Camping & Hiking the White River: Part 2

Emmons Moraine
August 16, 2021

After the morning debacle (read that here), I abandon my plan to drive back down the road to the Owyhigh Lakes trailhead and instead do a return hike up Emmons Moraine to the view of the glacier. It takes off from the end of the campground loop I’ve finally set up camp in for a three-night stay.

A moraine, for those of us who didn’t pay attention in geology instruction (or have any), is the debris left behind by a moving glacier that carves out the sides of the landscape and sometimes leaves interesting patterns on the edges of the cliffs. There are four kinds of moraines, and I won’t go into that, but you can read about them here. It’s pretty interesting. I’m guessing the Emmons is a ground moraine. I suppose it explains why what appears to be a river bed in these mountains is way wider than the actual river. The “bed” was formed by an ancient river of actual ice thousands of years ago; the current flow is merely melted ice and snow.

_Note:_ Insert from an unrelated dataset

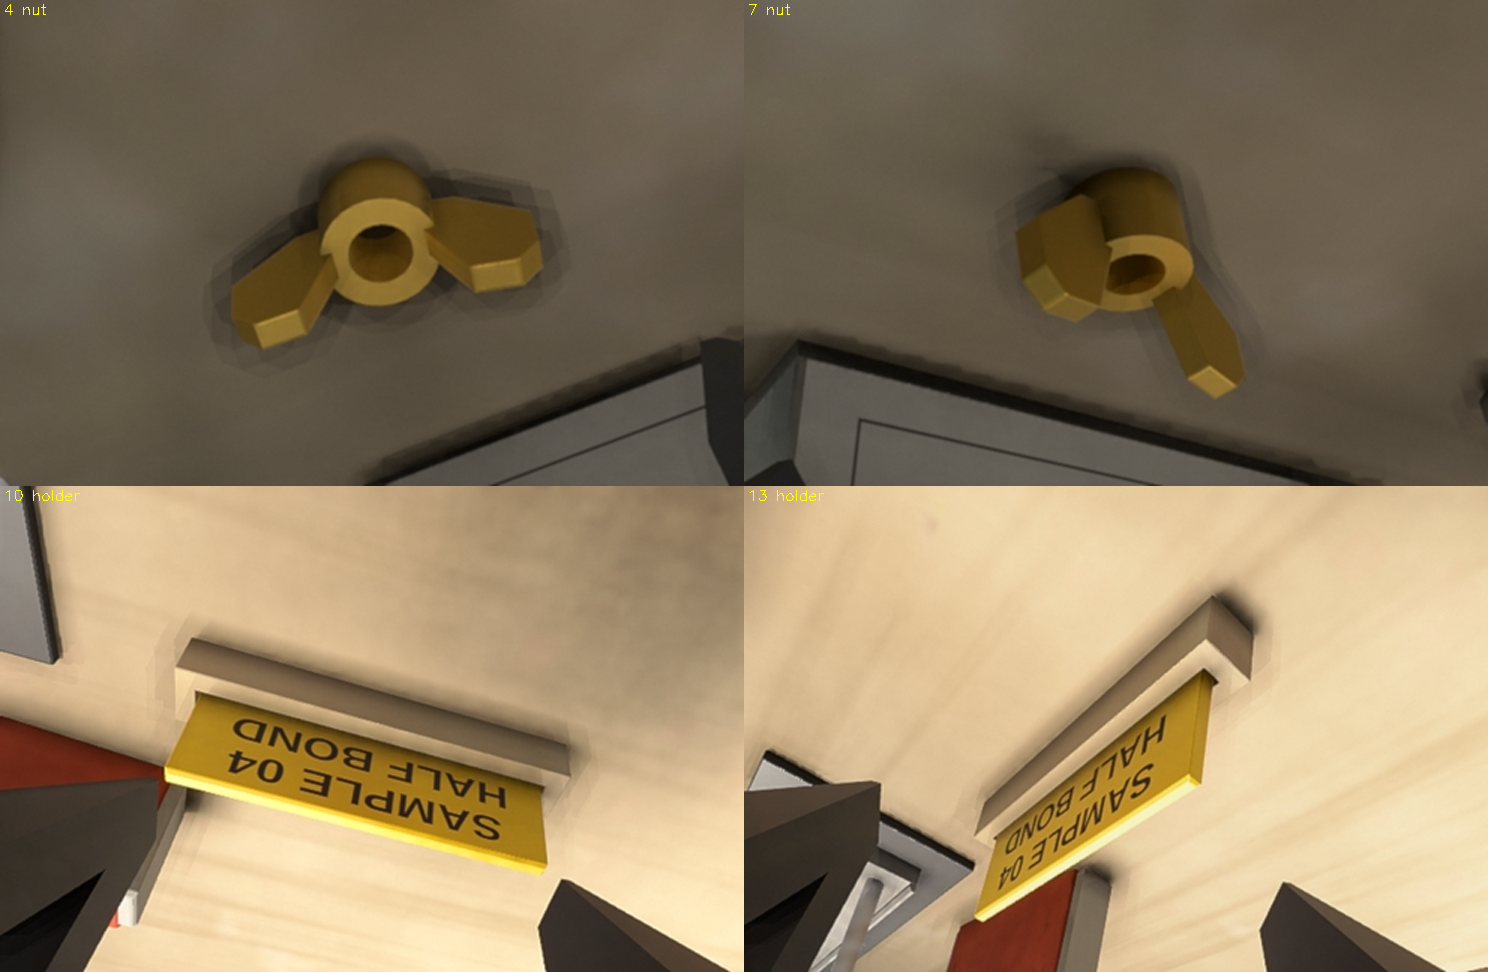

Part of me wants to just hang out in my hammock with my engaging book, but it’s only 1:30, I should have time for both, if nothing else goes wrong. It’s an easy hike—three miles RT and modest elevation gain, though I’m not without poles. I don’t really remember the hike from before, but it’s full of small waterfalls and now-dry stream crossings. It’s delightful.

I reach the river crossing overlook. Now it’s coming back to me. I remember the slippery slope on the other side. I have no pressing need to go further. I can see the glacier from here. The clouds are moving over the mountain and might soon obscure it. I’m not accustomed to hiking in the afternoon and I’m hot. And the trail up the side of the moraine is scary. (I feel like I whine a lot lately.)

Little Tahoma, the peak here. Rainier to the right is behind a cloud.

I watch a man trot down the slippery slope, not even with poles. I ignore the probability that he is forty-five years younger than I am. I’m not planning to go on to the basin as I did last time I was here, but I decide to go at least to the fork in the trail that goes down to the river. It’s closer than I expected. I decide to go on down to the bridge. Then, what the heck, I’m in need of a victory, I’m here, I’m going.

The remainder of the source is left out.